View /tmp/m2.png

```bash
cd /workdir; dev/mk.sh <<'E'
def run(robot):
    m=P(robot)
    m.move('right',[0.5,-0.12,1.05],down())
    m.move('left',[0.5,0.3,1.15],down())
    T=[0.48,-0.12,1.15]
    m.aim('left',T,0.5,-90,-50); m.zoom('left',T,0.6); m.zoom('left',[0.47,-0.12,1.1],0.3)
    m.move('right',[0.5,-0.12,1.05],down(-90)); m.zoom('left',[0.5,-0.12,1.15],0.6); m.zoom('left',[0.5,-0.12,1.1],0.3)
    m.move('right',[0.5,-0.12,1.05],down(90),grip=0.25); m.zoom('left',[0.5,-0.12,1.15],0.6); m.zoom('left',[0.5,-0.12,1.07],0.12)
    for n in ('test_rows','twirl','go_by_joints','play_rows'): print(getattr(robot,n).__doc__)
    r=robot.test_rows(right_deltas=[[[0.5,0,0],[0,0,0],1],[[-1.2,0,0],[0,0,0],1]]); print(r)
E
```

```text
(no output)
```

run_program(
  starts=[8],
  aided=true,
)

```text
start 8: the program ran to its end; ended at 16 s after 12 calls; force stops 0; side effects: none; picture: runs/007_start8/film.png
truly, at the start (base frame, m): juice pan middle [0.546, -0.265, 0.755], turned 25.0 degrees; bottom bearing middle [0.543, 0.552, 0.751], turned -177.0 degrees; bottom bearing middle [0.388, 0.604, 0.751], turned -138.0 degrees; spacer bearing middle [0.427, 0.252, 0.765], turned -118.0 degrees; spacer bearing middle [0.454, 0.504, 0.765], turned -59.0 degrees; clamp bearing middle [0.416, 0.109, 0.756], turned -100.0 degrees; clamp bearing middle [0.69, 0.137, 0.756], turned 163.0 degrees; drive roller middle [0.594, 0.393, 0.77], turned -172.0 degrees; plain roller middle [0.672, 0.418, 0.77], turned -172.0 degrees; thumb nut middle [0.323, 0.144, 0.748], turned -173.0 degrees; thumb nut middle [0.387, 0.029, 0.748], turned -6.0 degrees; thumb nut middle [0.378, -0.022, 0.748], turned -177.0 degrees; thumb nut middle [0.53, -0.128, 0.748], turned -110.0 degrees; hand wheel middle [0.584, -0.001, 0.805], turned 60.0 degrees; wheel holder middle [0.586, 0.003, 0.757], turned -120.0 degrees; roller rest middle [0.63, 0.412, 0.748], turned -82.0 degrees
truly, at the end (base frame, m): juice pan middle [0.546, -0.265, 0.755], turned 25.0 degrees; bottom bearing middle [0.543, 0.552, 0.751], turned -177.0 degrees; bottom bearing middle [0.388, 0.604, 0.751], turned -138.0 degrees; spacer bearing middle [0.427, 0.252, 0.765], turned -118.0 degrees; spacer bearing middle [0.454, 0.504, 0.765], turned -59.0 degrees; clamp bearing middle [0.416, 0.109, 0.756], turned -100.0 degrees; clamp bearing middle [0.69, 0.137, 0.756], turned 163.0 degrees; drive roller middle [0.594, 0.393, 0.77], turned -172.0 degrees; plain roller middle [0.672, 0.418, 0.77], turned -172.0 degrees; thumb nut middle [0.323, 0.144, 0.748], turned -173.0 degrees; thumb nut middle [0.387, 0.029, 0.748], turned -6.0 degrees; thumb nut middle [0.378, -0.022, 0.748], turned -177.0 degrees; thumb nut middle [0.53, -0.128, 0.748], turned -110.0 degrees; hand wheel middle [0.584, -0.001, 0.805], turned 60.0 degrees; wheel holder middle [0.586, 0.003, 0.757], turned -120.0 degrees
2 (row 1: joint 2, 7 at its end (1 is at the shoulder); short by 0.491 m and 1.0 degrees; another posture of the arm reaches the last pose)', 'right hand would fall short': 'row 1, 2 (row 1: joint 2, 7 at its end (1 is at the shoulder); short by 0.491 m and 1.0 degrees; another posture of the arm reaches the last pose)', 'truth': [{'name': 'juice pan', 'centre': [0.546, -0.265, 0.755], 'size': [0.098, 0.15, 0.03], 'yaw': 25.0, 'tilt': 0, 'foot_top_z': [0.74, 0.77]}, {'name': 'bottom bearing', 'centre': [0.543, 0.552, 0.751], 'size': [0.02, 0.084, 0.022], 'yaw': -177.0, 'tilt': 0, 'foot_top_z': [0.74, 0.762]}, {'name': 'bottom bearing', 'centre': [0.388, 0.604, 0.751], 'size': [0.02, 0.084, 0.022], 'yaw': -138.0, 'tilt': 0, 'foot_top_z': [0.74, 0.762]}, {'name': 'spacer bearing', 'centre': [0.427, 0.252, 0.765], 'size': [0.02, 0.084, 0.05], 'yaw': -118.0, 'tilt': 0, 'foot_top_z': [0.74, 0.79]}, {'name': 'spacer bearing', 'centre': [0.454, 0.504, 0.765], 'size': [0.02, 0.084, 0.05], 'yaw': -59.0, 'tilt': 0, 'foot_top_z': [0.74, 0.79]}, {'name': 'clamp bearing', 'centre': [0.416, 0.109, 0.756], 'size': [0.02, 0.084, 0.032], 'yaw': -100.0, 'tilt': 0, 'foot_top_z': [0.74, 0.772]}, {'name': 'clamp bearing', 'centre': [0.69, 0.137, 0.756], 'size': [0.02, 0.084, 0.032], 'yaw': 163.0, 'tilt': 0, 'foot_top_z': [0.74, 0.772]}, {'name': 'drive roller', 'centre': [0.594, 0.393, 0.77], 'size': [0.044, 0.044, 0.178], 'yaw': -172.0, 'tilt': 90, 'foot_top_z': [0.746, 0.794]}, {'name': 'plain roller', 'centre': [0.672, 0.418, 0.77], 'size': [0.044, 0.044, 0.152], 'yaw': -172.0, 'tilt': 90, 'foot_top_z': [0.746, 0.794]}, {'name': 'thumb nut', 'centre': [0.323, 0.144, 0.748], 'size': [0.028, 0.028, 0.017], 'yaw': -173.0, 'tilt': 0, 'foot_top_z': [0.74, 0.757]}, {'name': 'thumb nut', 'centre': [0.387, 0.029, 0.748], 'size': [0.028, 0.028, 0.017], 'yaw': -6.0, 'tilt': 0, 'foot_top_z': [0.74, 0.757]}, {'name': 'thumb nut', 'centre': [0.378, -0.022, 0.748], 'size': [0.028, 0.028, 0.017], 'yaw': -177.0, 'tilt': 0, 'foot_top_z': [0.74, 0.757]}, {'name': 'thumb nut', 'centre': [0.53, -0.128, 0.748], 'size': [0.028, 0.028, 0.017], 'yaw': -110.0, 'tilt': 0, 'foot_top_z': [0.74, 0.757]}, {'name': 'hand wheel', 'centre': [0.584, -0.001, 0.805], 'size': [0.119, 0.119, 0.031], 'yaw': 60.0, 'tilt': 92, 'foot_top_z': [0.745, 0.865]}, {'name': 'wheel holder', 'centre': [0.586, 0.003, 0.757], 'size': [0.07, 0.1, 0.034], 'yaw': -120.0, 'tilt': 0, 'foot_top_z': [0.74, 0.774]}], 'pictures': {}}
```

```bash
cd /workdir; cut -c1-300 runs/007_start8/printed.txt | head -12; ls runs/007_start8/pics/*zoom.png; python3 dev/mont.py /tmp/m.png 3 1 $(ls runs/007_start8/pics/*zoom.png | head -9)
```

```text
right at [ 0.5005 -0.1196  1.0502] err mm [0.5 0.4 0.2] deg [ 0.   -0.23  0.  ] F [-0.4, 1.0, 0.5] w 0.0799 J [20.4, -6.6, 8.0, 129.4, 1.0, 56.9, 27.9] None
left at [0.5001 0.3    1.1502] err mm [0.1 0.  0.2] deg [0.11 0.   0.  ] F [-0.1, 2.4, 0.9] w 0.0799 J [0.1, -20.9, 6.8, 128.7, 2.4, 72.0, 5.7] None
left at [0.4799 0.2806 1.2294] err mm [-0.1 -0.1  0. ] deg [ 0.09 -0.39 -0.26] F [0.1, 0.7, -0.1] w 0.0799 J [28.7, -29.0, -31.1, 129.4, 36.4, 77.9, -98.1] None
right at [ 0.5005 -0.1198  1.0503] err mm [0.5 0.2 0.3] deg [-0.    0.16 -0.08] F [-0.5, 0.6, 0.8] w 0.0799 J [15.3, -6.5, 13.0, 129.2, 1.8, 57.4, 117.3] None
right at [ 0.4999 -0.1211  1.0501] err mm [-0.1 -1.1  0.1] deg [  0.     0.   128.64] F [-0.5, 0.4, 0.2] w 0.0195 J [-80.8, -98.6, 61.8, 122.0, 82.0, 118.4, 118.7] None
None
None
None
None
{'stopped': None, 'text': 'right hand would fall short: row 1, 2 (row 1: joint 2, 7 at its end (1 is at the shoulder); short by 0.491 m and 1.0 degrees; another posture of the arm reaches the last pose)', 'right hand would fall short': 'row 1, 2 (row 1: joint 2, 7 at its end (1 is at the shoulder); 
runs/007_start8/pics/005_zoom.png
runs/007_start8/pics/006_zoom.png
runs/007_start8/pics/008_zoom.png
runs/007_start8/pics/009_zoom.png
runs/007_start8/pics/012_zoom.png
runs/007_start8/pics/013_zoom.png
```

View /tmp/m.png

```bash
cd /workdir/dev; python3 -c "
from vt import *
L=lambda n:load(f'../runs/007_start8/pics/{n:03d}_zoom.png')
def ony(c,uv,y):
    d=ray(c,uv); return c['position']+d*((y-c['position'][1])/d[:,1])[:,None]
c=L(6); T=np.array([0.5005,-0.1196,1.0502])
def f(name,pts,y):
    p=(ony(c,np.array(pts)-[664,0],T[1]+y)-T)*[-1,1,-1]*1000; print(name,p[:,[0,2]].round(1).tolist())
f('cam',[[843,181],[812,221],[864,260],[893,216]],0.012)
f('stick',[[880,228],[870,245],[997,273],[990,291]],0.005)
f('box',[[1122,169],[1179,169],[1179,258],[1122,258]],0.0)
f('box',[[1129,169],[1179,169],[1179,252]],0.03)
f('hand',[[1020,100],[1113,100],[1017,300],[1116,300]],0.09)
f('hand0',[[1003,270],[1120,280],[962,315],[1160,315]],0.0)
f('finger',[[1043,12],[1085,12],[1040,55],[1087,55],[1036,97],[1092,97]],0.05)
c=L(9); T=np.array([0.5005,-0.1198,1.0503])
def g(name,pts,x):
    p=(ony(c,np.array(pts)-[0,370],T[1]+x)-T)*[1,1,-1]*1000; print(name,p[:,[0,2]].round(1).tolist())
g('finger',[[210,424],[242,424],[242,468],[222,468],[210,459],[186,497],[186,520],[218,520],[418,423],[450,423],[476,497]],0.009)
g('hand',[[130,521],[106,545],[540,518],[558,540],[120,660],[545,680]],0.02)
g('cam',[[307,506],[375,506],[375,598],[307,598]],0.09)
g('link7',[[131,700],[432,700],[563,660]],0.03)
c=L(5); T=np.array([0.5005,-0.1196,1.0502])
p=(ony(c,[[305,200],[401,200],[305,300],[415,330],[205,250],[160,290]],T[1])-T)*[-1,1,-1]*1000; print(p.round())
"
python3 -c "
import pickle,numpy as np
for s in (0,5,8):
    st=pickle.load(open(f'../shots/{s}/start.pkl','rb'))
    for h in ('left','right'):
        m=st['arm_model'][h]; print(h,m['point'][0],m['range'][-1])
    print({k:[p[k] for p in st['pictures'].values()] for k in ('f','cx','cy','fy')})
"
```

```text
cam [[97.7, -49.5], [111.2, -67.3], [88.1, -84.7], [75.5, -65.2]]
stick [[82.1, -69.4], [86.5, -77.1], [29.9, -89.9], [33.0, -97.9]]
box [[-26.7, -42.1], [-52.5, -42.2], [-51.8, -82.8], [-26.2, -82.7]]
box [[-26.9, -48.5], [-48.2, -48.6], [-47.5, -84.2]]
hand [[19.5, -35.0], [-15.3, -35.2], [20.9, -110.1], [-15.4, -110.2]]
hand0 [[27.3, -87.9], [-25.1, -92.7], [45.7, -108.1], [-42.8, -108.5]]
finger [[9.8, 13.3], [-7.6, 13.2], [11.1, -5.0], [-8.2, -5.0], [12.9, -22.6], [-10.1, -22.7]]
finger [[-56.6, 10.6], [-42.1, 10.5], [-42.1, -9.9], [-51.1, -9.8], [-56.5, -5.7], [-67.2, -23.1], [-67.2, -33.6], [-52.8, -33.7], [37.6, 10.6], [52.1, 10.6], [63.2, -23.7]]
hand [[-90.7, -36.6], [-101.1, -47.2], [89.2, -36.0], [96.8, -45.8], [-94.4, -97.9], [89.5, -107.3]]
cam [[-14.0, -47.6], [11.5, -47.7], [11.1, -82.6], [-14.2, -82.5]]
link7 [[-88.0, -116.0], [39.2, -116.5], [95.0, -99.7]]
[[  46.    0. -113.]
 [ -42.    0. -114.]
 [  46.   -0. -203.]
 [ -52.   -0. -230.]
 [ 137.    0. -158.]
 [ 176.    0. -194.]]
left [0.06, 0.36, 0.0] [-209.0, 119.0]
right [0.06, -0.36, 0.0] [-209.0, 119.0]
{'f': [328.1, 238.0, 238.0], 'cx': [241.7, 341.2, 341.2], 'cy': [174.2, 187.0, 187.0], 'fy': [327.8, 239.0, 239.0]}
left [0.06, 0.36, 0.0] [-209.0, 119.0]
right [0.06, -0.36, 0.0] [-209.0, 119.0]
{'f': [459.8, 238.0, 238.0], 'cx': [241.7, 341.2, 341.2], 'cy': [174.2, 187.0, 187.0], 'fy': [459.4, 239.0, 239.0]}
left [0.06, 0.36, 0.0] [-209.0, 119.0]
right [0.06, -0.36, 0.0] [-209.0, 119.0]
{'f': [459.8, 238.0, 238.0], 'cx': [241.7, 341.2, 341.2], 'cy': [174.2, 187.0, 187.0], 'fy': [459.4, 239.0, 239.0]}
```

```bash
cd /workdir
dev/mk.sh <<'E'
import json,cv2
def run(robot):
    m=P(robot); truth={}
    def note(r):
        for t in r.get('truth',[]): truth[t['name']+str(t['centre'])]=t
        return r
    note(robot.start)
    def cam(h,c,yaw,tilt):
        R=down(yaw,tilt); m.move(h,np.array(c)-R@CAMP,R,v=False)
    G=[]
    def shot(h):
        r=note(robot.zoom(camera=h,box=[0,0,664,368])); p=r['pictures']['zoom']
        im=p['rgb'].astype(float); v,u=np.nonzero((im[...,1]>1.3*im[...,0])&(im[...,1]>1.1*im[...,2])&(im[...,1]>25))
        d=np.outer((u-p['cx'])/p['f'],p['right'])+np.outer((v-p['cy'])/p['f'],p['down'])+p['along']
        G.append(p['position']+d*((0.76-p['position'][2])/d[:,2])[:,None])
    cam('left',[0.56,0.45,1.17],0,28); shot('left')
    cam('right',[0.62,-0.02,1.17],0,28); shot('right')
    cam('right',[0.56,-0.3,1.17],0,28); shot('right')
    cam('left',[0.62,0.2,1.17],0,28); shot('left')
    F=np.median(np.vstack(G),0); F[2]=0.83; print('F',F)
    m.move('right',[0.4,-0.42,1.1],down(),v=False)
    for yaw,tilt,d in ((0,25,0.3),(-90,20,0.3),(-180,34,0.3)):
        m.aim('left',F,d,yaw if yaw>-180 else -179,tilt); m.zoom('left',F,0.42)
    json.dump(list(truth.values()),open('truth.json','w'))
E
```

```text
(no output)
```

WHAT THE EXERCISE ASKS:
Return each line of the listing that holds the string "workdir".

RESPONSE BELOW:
cd /workdir; dev/mk.sh <<'E'
cd /workdir; cut -c1-300 runs/007_start8/printed.txt | head -12; ls runs/007_start8/pics/*zoom.png; python3 dev/mont.py /tmp/m.png 3 1 $(ls runs/007_start8/pics/*zoom.png | head -9)
cd /workdir/dev; python3 -c "
cd /workdir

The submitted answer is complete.